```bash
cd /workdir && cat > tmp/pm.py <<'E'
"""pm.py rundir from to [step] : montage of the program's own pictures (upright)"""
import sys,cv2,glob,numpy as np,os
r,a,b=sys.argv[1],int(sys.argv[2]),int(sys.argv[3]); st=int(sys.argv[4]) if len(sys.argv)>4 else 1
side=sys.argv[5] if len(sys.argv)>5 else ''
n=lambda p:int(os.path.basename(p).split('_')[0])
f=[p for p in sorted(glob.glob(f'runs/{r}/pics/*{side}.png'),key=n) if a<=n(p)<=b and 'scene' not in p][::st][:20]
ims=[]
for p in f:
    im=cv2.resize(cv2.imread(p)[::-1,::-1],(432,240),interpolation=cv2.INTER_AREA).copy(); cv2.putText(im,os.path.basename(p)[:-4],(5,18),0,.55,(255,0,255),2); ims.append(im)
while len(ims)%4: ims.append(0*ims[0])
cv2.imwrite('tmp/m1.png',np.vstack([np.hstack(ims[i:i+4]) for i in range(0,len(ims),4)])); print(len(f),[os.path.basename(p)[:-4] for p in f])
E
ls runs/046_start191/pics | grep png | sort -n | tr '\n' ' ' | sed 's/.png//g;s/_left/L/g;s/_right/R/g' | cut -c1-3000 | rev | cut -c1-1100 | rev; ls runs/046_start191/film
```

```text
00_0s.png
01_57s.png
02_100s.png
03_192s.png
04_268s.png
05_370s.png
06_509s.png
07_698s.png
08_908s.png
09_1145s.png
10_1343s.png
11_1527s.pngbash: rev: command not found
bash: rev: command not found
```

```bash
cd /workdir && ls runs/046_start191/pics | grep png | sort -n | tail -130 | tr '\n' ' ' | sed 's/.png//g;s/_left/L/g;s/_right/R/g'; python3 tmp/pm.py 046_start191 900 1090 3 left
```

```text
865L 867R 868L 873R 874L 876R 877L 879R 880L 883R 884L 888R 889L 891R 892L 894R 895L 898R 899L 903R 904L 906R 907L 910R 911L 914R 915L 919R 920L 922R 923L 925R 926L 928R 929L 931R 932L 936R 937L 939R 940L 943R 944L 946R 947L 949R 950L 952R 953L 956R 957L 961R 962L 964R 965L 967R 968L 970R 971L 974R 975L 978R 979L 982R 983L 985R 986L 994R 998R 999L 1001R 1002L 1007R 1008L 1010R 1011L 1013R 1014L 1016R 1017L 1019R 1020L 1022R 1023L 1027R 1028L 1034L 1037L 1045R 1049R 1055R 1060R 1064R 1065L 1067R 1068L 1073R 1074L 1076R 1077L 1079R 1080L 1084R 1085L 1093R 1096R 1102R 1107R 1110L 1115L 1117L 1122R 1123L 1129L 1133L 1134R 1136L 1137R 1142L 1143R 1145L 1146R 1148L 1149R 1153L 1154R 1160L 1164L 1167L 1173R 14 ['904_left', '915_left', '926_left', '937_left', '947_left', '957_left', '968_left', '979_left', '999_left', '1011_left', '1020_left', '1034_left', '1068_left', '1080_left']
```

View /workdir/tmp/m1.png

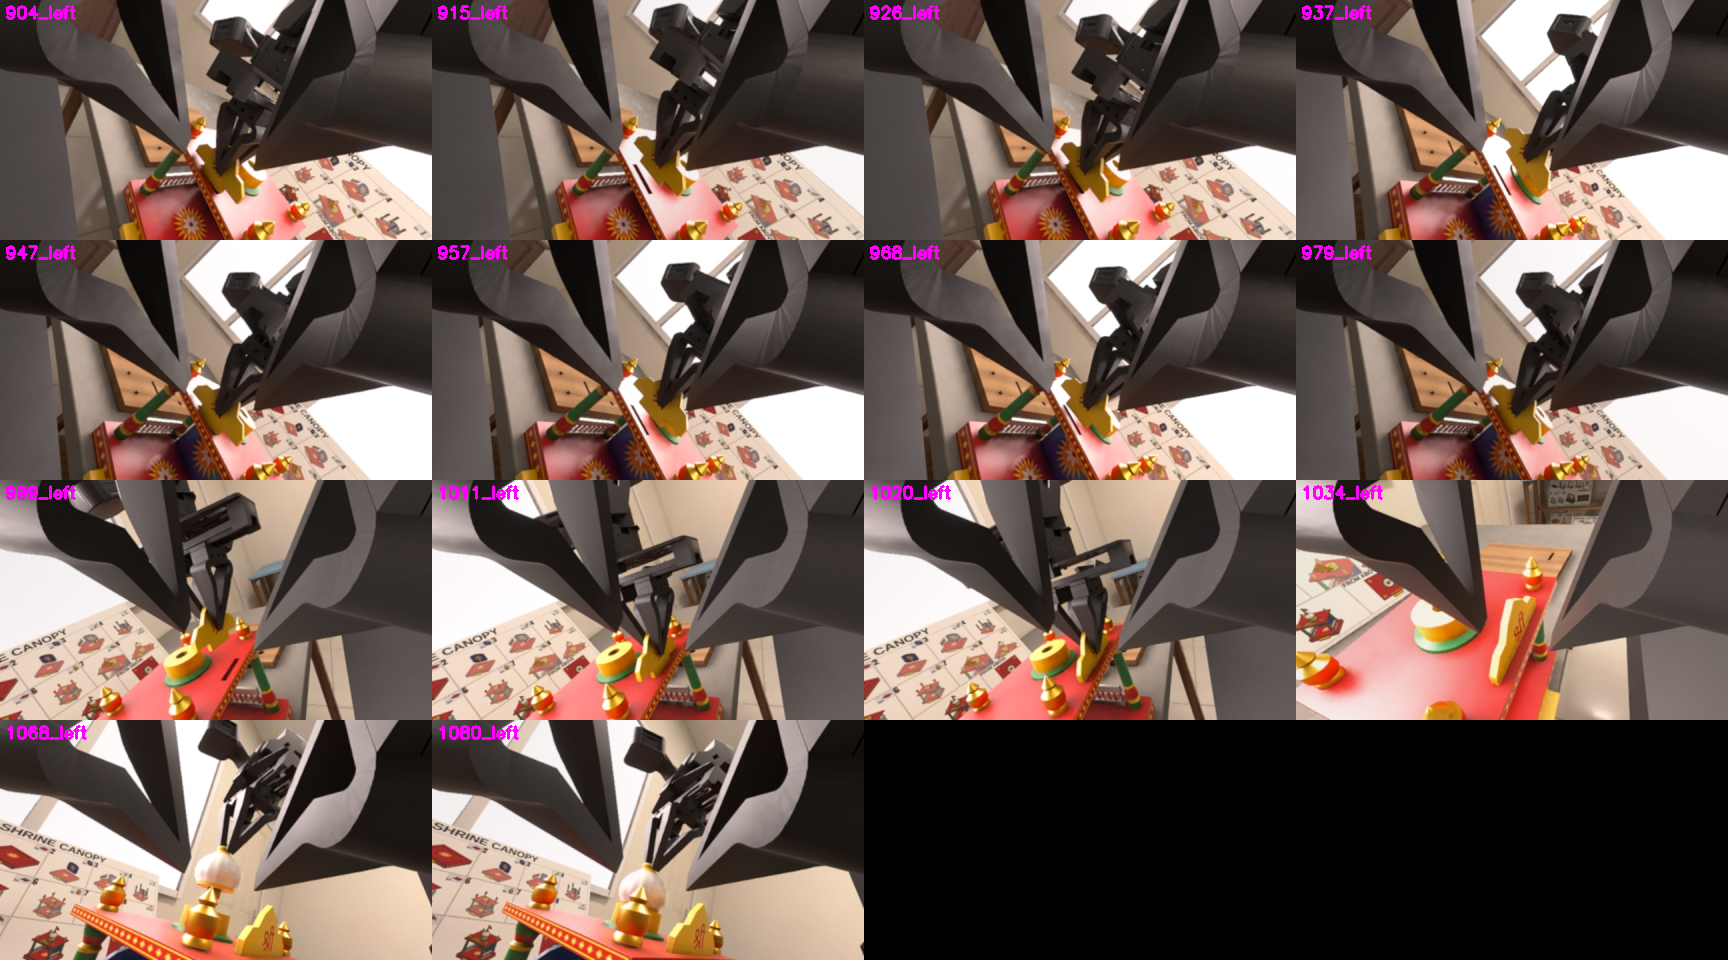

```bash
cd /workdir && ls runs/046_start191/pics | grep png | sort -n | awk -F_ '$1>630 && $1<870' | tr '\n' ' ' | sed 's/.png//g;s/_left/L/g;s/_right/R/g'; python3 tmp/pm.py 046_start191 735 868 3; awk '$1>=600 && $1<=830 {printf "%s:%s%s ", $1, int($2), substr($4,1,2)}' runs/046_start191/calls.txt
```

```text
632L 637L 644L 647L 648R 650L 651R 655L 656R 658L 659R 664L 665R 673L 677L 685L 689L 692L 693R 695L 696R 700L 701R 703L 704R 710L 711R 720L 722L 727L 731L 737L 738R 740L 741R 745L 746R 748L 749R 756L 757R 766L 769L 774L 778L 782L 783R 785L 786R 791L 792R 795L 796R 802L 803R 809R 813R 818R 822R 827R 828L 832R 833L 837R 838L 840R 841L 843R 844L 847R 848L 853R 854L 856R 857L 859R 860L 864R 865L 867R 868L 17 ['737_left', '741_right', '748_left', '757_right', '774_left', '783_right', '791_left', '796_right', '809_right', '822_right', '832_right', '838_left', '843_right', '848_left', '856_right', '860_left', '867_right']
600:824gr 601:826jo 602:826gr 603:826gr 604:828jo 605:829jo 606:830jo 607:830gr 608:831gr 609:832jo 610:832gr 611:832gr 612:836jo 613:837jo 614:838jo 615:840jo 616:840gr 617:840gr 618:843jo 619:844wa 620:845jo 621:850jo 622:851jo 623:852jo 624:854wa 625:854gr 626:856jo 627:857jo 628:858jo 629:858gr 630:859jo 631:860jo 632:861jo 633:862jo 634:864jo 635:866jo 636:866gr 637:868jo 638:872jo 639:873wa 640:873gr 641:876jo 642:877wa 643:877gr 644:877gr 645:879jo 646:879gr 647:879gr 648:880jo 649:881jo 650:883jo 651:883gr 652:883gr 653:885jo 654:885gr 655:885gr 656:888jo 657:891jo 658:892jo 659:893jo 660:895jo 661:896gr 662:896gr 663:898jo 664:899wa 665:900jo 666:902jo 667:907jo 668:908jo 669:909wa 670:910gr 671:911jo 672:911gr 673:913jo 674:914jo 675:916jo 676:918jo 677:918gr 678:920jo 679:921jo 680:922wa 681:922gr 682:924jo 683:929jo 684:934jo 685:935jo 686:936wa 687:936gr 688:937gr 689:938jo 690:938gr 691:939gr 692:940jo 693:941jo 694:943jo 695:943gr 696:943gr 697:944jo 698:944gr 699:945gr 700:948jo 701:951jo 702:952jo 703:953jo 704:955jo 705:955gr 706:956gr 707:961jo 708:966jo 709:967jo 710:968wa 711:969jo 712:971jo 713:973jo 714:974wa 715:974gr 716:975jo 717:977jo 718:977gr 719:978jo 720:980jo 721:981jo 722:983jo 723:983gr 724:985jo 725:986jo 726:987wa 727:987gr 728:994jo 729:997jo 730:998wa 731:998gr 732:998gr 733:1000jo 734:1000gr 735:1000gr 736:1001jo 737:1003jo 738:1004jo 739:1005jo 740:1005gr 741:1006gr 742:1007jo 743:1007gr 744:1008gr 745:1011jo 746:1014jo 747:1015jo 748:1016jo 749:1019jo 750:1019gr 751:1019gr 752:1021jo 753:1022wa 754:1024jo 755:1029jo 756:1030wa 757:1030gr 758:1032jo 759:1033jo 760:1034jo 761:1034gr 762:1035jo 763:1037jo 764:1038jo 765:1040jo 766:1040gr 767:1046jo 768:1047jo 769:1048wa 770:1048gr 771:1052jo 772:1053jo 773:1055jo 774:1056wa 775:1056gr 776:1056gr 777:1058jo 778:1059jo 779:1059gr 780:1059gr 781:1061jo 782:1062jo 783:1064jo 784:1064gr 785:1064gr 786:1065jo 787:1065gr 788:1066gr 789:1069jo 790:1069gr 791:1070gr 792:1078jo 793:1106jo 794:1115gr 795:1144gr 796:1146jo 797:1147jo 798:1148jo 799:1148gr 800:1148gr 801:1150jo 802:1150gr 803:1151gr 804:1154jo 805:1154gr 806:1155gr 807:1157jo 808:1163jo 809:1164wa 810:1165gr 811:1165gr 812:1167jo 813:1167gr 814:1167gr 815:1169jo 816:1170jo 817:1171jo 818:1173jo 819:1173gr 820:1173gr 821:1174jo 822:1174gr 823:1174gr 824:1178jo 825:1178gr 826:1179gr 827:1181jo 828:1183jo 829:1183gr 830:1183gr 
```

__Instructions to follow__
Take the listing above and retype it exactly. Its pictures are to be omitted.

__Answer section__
```bash
cd /workdir && cat > tmp/pm.py <<'E'
"""pm.py rundir from to [step] : montage of the program's own pictures (upright)"""
import sys,cv2,glob,numpy as np,os
r,a,b=sys.argv[1],int(sys.argv[2]),int(sys.argv[3]); st=int(sys.argv[4]) if len(sys.argv)>4 else 1
side=sys.argv[5] if len(sys.argv)>5 else ''
n=lambda p:int(os.path.basename(p).split('_')[0])
f=[p for p in sorted(glob.glob(f'runs/{r}/pics/*{side}.png'),key=n) if a<=n(p)<=b and 'scene' not in p][::st][:20]
ims=[]
for p in f:
    im=cv2.resize(cv2.imread(p)[::-1,::-1],(432,240),interpolation=cv2.INTER_AREA).copy(); cv2.putText(im,os.path.basename(p)[:-4],(5,18),0,.55,(255,0,255),2); ims.append(im)
while len(ims)%4: ims.append(0*ims[0])
cv2.imwrite('tmp/m1.png',np.vstack([np.hstack(ims[i:i+4]) for i in range(0,len(ims),4)])); print(len(f),[os.path.basename(p)[:-4] for p in f])
E
ls runs/046_start191/pics | grep png | sort -n | tr '\n' ' ' | sed 's/.png//g;s/_left/L/g;s/_right/R/g' | cut -c1-3000 | rev | cut -c1-1100 | rev; ls runs/046_start191/film
```

```text
00_0s.png
01_57s.png
02_100s.png
03_192s.png
04_268s.png
05_370s.png
06_509s.png
07_698s.png
08_908s.png
09_1145s.png
10_1343s.png
11_1527s.pngbash: rev: command not found
bash: rev: command not found
```

```bash
cd /workdir && ls runs/046_start191/pics | grep png | sort -n | tail -130 | tr '\n' ' ' | sed 's/.png//g;s/_left/L/g;s/_right/R/g'; python3 tmp/pm.py 046_start191 900 1090 3 left
```

```text
865L 867R 868L 873R 874L 876R 877L 879R 880L 883R 884L 888R 889L 891R 892L 894R 895L 898R 899L 903R 904L 906R 907L 910R 911L 914R 915L 919R 920L 922R 923L 925R 926L 928R 929L 931R 932L 936R 937L 939R 940L 943R 944L 946R 947L 949R 950L 952R 953L 956R 957L 961R 962L 964R 965L 967R 968L 970R 971L 974R 975L 978R 979L 982R 983L 985R 986L 994R 998R 999L 1001R 1002L 1007R 1008L 1010R 1011L 1013R 1014L 1016R 1017L 1019R 1020L 1022R 1023L 1027R 1028L 1034L 1037L 1045R 1049R 1055R 1060R 1064R 1065L 1067R 1068L 1073R 1074L 1076R 1077L 1079R 1080L 1084R 1085L 1093R 1096R 1102R 1107R 1110L 1115L 1117L 1122R 1123L 1129L 1133L 1134R 1136L 1137R 1142L 1143R 1145L 1146R 1148L 1149R 1153L 1154R 1160L 1164L 1167L 1173R 14 ['904_left', '915_left', '926_left', '937_left', '947_left', '957_left', '968_left', '979_left', '999_left', '1011_left', '1020_left', '1034_left', '1068_left', '1080_left']
```

View /workdir/tmp/m1.png


```bash
cd /workdir && ls runs/046_start191/pics | grep png | sort -n | awk -F_ '$1>630 && $1<870' | tr '\n' ' ' | sed 's/.png//g;s/_left/L/g;s/_right/R/g'; python3 tmp/pm.py 046_start191 735 868 3; awk '$1>=600 && $1<=830 {printf "%s:%s%s ", $1, int($2), substr($4,1,2)}' runs/046_start191/calls.txt
```

```text
632L 637L 644L 647L 648R 650L 651R 655L 656R 658L 659R 664L 665R 673L 677L 685L 689L 692L 693R 695L 696R 700L 701R 703L 704R 710L 711R 720L 722L 727L 731L 737L 738R 740L 741R 745L 746R 748L 749R 756L 757R 766L 769L 774L 778L 782L 783R 785L 786R 791L 792R 795L 796R 802L 803R 809R 813R 818R 822R 827R 828L 832R 833L 837R 838L 840R 841L 843R 844L 847R 848L 853R 854L 856R 857L 859R 860L 864R 865L 867R 868L 17 ['737_left', '741_right', '748_left', '757_right', '774_left', '783_right', '791_left', '796_right', '809_right', '822_right', '832_right', '838_left', '843_right', '848_left', '856_right', '860_left', '867_right']
600:824gr 601:826jo 602:826gr 603:826gr 604:828jo 605:829jo 606:830jo 607:830gr 608:831gr 609:832jo 610:832gr 611:832gr 612:836jo 613:837jo 614:838jo 615:840jo 616:840gr 617:840gr 618:843jo 619:844wa 620:845jo 621:850jo 622:851jo 623:852jo 624:854wa 625:854gr 626:856jo 627:857jo 628:858jo 629:858gr 630:859jo 631:860jo 632:861jo 633:862jo 634:864jo 635:866jo 636:866gr 637:868jo 638:872jo 639:873wa 640:873gr 641:876jo 642:877wa 643:877gr 644:877gr 645:879jo 646:879gr 647:879gr 648:880jo 649:881jo 650:883jo 651:883gr 652:883gr 653:885jo 654:885gr 655:885gr 656:888jo 657:891jo 658:892jo 659:893jo 660:895jo 661:896gr 662:896gr 663:898jo 664:899wa 665:900jo 666:902jo 667:907jo 668:908jo 669:909wa 670:910gr 671:911jo 672:911gr 673:913jo 674:914jo 675:916jo 676:918jo 677:918gr 678:920jo 679:921jo 680:922wa 681:922gr 682:924jo 683:929jo 684:934jo 685:935jo 686:936wa 687:936gr 688:937gr 689:938jo 690:938gr 691:939gr 692:940jo 693:941jo 694:943jo 695:943gr 696:943gr 697:944jo 698:944gr 699:945gr 700:948jo 701:951jo 702:952jo 703:953jo 704:955jo 705:955gr 706:956gr 707:961jo 708:966jo 709:967jo 710:968wa 711:969jo 712:971jo 713:973jo 714:974wa 715:974gr 716:975jo 717:977jo 718:977gr 719:978jo 720:980jo 721:981jo 722:983jo 723:983gr 724:985jo 725:986jo 726:987wa 727:987gr 728:994jo 729:997jo 730:998wa 731:998gr 732:998gr 733:1000jo 734:1000gr 735:1000gr 736:1001jo 737:1003jo 738:1004jo 739:1005jo 740:1005gr 741:1006gr 742:1007jo 743:1007gr 744:1008gr 745:1011jo 746:1014jo 747:1015jo 748:1016jo 749:1019jo 750:1019gr 751:1019gr 752:1021jo 753:1022wa 754:1024jo 755:1029jo 756:1030wa 757:1030gr 758:1032jo 759:1033jo 760:1034jo 761:1034gr 762:1035jo 763:1037jo 764:1038jo 765:1040jo 766:1040gr 767:1046jo 768:1047jo 769:1048wa 770:1048gr 771:1052jo 772:1053jo 773:1055jo 774:1056wa 775:1056gr 776:1056gr 777:1058jo 778:1059jo 779:1059gr 780:1059gr 781:1061jo 782:1062jo 783:1064jo 784:1064gr 785:1064gr 786:1065jo 787:1065gr 788:1066gr 789:1069jo 790:1069gr 791:1070gr 792:1078jo 793:1106jo 794:1115gr 795:1144gr 796:1146jo 797:1147jo 798:1148jo 799:1148gr 800:1148gr 801:1150jo 802:1150gr 803:1151gr 804:1154jo 805:1154gr 806:1155gr 807:1157jo 808:1163jo 809:1164wa 810:1165gr 811:1165gr 812:1167jo 813:1167gr 814:1167gr 815:1169jo 816:1170jo 817:1171jo 818:1173jo 819:1173gr 820:1173gr 821:1174jo 822:1174gr 823:1174gr 824:1178jo 825:1178gr 826:1179gr 827:1181jo 828:1183jo 829:1183gr 830:1183gr 
```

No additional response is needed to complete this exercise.